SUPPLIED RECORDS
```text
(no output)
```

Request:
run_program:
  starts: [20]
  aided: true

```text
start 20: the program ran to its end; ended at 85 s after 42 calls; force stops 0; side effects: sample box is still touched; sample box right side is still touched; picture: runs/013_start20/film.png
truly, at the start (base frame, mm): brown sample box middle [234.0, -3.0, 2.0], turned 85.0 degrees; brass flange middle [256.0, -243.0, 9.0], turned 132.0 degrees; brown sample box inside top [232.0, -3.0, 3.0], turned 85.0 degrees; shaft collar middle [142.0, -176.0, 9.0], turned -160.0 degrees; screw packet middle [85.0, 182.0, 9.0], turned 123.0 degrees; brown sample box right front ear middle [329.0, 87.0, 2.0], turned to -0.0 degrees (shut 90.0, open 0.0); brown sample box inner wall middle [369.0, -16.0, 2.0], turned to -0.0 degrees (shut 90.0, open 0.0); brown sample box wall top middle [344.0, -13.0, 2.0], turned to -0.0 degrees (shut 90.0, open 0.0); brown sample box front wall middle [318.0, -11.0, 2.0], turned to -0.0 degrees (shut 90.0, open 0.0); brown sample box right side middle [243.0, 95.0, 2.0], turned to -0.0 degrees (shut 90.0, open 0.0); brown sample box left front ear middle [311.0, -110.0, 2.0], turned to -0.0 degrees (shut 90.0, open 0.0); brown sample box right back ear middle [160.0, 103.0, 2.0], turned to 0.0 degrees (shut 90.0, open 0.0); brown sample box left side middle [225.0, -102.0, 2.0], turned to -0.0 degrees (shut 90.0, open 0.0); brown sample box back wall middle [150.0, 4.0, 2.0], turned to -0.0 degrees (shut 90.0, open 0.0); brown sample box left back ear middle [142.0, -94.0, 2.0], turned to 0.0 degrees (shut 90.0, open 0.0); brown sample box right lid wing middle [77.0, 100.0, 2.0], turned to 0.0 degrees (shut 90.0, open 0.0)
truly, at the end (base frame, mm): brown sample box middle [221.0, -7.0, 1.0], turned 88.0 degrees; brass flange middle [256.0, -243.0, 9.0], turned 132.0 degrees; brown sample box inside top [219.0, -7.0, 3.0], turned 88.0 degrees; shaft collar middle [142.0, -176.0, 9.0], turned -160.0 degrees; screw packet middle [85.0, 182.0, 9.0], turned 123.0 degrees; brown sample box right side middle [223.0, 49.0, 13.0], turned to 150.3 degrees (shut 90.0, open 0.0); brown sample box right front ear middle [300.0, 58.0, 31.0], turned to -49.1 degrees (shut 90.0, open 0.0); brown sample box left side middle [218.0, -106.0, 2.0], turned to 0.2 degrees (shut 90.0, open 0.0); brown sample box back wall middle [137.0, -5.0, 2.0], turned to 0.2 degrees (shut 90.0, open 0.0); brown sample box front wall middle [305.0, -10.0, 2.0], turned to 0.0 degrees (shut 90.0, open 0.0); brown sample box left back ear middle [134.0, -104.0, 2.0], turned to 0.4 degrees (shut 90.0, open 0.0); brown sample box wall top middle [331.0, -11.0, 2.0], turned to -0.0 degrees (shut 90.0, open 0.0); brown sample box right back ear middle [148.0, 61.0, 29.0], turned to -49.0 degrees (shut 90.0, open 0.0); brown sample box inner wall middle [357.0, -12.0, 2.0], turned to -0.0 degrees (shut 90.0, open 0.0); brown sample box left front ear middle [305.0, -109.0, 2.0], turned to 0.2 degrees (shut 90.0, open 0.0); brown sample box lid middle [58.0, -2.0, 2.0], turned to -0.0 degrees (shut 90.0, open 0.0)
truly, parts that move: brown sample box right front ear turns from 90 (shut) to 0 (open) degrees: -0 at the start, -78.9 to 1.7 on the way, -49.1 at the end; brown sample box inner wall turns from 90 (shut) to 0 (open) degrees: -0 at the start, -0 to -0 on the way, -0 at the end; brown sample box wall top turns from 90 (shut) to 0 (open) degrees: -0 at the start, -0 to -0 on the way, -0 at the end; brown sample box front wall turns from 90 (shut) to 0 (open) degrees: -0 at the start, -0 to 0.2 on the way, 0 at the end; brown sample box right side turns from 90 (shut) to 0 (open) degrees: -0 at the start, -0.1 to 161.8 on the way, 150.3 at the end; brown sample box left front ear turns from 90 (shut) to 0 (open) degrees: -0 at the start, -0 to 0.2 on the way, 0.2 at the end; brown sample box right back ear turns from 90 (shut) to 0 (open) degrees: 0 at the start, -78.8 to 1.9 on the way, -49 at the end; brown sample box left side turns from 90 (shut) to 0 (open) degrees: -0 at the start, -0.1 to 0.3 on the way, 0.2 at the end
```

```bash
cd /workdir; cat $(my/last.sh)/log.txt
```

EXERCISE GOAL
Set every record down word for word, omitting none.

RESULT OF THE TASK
```text
(no output)
```

Request:
run_program:
  starts: [20]
  aided: true

```text
start 20: the program ran to its end; ended at 85 s after 42 calls; force stops 0; side effects: sample box is still touched; sample box right side is still touched; picture: runs/013_start20/film.png
truly, at the start (base frame, mm): brown sample box middle [234.0, -3.0, 2.0], turned 85.0 degrees; brass flange middle [256.0, -243.0, 9.0], turned 132.0 degrees; brown sample box inside top [232.0, -3.0, 3.0], turned 85.0 degrees; shaft collar middle [142.0, -176.0, 9.0], turned -160.0 degrees; screw packet middle [85.0, 182.0, 9.0], turned 123.0 degrees; brown sample box right front ear middle [329.0, 87.0, 2.0], turned to -0.0 degrees (shut 90.0, open 0.0); brown sample box inner wall middle [369.0, -16.0, 2.0], turned to -0.0 degrees (shut 90.0, open 0.0); brown sample box wall top middle [344.0, -13.0, 2.0], turned to -0.0 degrees (shut 90.0, open 0.0); brown sample box front wall middle [318.0, -11.0, 2.0], turned to -0.0 degrees (shut 90.0, open 0.0); brown sample box right side middle [243.0, 95.0, 2.0], turned to -0.0 degrees (shut 90.0, open 0.0); brown sample box left front ear middle [311.0, -110.0, 2.0], turned to -0.0 degrees (shut 90.0, open 0.0); brown sample box right back ear middle [160.0, 103.0, 2.0], turned to 0.0 degrees (shut 90.0, open 0.0); brown sample box left side middle [225.0, -102.0, 2.0], turned to -0.0 degrees (shut 90.0, open 0.0); brown sample box back wall middle [150.0, 4.0, 2.0], turned to -0.0 degrees (shut 90.0, open 0.0); brown sample box left back ear middle [142.0, -94.0, 2.0], turned to 0.0 degrees (shut 90.0, open 0.0); brown sample box right lid wing middle [77.0, 100.0, 2.0], turned to 0.0 degrees (shut 90.0, open 0.0)
truly, at the end (base frame, mm): brown sample box middle [221.0, -7.0, 1.0], turned 88.0 degrees; brass flange middle [256.0, -243.0, 9.0], turned 132.0 degrees; brown sample box inside top [219.0, -7.0, 3.0], turned 88.0 degrees; shaft collar middle [142.0, -176.0, 9.0], turned -160.0 degrees; screw packet middle [85.0, 182.0, 9.0], turned 123.0 degrees; brown sample box right side middle [223.0, 49.0, 13.0], turned to 150.3 degrees (shut 90.0, open 0.0); brown sample box right front ear middle [300.0, 58.0, 31.0], turned to -49.1 degrees (shut 90.0, open 0.0); brown sample box left side middle [218.0, -106.0, 2.0], turned to 0.2 degrees (shut 90.0, open 0.0); brown sample box back wall middle [137.0, -5.0, 2.0], turned to 0.2 degrees (shut 90.0, open 0.0); brown sample box front wall middle [305.0, -10.0, 2.0], turned to 0.0 degrees (shut 90.0, open 0.0); brown sample box left back ear middle [134.0, -104.0, 2.0], turned to 0.4 degrees (shut 90.0, open 0.0); brown sample box wall top middle [331.0, -11.0, 2.0], turned to -0.0 degrees (shut 90.0, open 0.0); brown sample box right back ear middle [148.0, 61.0, 29.0], turned to -49.0 degrees (shut 90.0, open 0.0); brown sample box inner wall middle [357.0, -12.0, 2.0], turned to -0.0 degrees (shut 90.0, open 0.0); brown sample box left front ear middle [305.0, -109.0, 2.0], turned to 0.2 degrees (shut 90.0, open 0.0); brown sample box lid middle [58.0, -2.0, 2.0], turned to -0.0 degrees (shut 90.0, open 0.0)
truly, parts that move: brown sample box right front ear turns from 90 (shut) to 0 (open) degrees: -0 at the start, -78.9 to 1.7 on the way, -49.1 at the end; brown sample box inner wall turns from 90 (shut) to 0 (open) degrees: -0 at the start, -0 to -0 on the way, -0 at the end; brown sample box wall top turns from 90 (shut) to 0 (open) degrees: -0 at the start, -0 to -0 on the way, -0 at the end; brown sample box front wall turns from 90 (shut) to 0 (open) degrees: -0 at the start, -0 to 0.2 on the way, 0 at the end; brown sample box right side turns from 90 (shut) to 0 (open) degrees: -0 at the start, -0.1 to 161.8 on the way, 150.3 at the end; brown sample box left front ear turns from 90 (shut) to 0 (open) degrees: -0 at the start, -0 to 0.2 on the way, 0.2 at the end; brown sample box right back ear turns from 90 (shut) to 0 (open) degrees: 0 at the start, -78.8 to 1.9 on the way, -49 at the end; brown sample box left side turns from 90 (shut) to 0 (open) degrees: -0 at the start, -0.1 to 0.3 on the way, 0.2 at the end
```

```bash
cd /workdir; cat $(my/last.sh)/log.txt
```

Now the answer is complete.